Жена?.. Нынче только он говорил с князем Чеченским. У князя Чеченского была жена и семья – взрослые пажи дети, и была другая, незаконная семья, от которой тоже были дети. Хотя первая семья тоже была хороша, князь Чеченский чувствовал себя счастливее во второй семье. И он возил своего старшего сына во вторую семью и рассказывал Степану Аркадьичу, что он находит это полезным и развивающим для сына. Что бы на это сказали в Москве?
Дети? В Петербурге дети не мешали жить отцам. Дети воспитывались в заведениях, и не было этого, распространяющегося в Москве – Львов, например, – дикого понятия, что детям всю роскошь жизни, а родителям один труд и заботы. Здесь понимали, что человек обязан жить для себя, как должен жить образованный человек.
Служба? Служба здесь тоже была не та упорная, безнадежная лямка, которую тянули в Москве; здесь был интерес в службе. Встреча, услуга, меткое слово, уменье представлять в лицах разные штуки – и человек вдруг делал карьеру, как Брянцев, которого вчера встретил Степан Аркадьич и который был первый сановник теперь. Эта служба имела интерес.
В особенности же петербургский взгляд на денежные дела успокоительно действовал на Степана Аркадьича. Бартнянский, проживающий по крайней мере пятьдесят тысяч по тому train, который он вел, сказал ему об этом вчера замечательное слово.
Перед обедом, разговорившись, Степан Аркадьич сказал Бартнянскому:
– Ты, кажется, близок с Мордвинским; ты мне можешь оказать услугу, скажи ему, пожалуйста, за меня словечко. Есть место, которое бы я хотел занять. Членом агентства…
– Ну, я все равно не запомню… Только что тебе за охота в эти железнодорожные дела с жидами?.. Как хочешь, всетаки гадость!
Степан Аркадьич не сказал ему, что это было живое дело; Бартнянский бы не понял этого.
– Деньги нужны, жить нечем.
– Живешь же?
– Живу, но долги.
– Что ты? Много? – с соболезнованием сказал Бартнянский.
– Очень много, тысяч двадцать.
Бартнянский весело расхохотался.
– О, счастливый человек! – сказал он. – У меня полтора миллиона и ничего нет, и, как видишь, жить еще можно!

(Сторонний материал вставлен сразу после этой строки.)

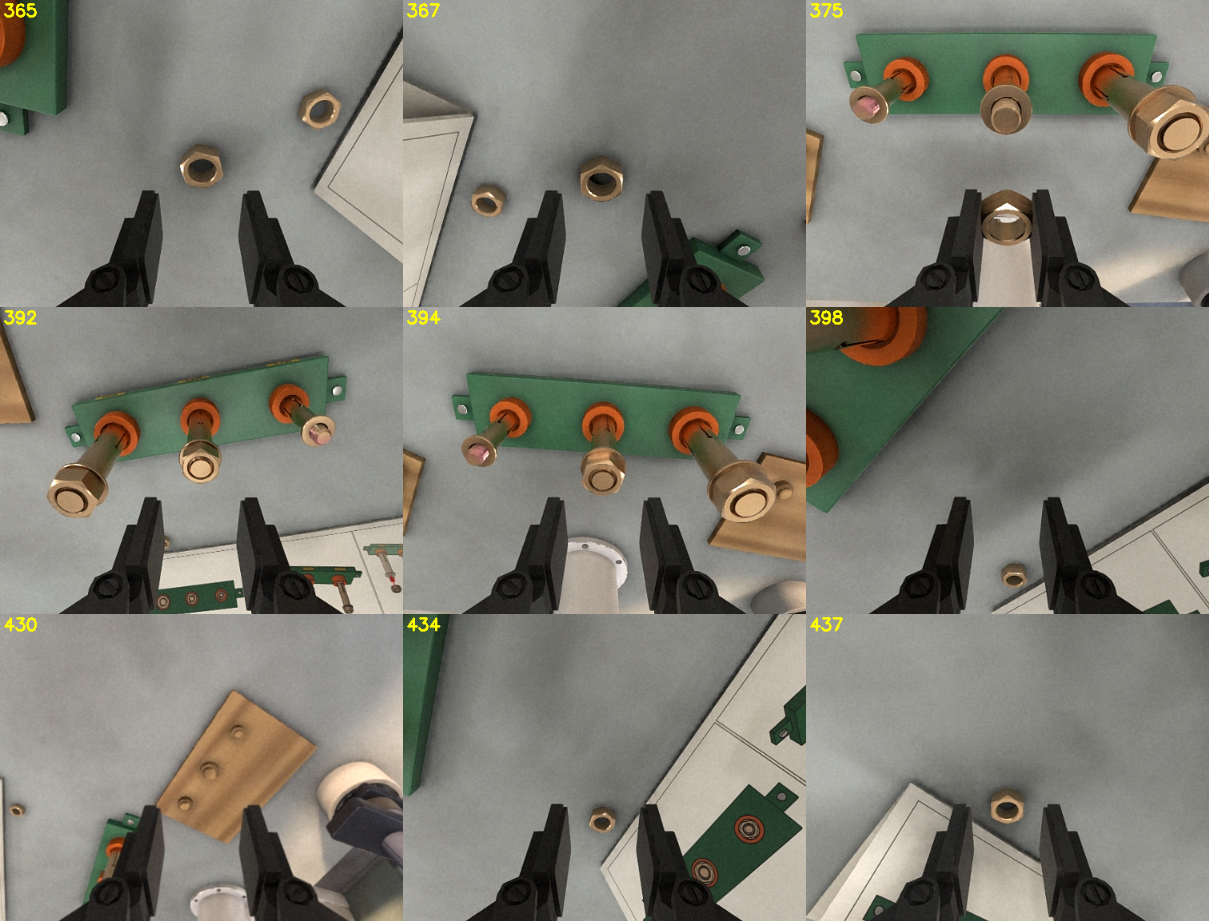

И Степан Аркадьич не на одних словах, а на деле видел справедливость этого. У Живахова было триста тысяч долгу и ни копейки за душой, и он жил же, да еще как! Графа Кривцова давно уже все отпели, а он содержал двух. Петровский прожил пять миллионов и жил все точно так же и даже заведовал финансами и получал двадцать тысяч жалованья. Но, кроме этого, Петербург физически приятно действовал на Степана Аркадьича. Он молодил его. В Москве он поглядывал иногда на седину, засыпал после обеда, потягивался, шагом, тяжело дыша, входил на лестницу, скучал с молодыми женщинами, не танцевал на балах. В Петербурге же он всегда чувствовал десять лет с костей.
Он испытывал в Петербурге то же, что говорил ему вчера еще шестидесятилетний князь Облонский, Петр, только что вернувшийся изза границы.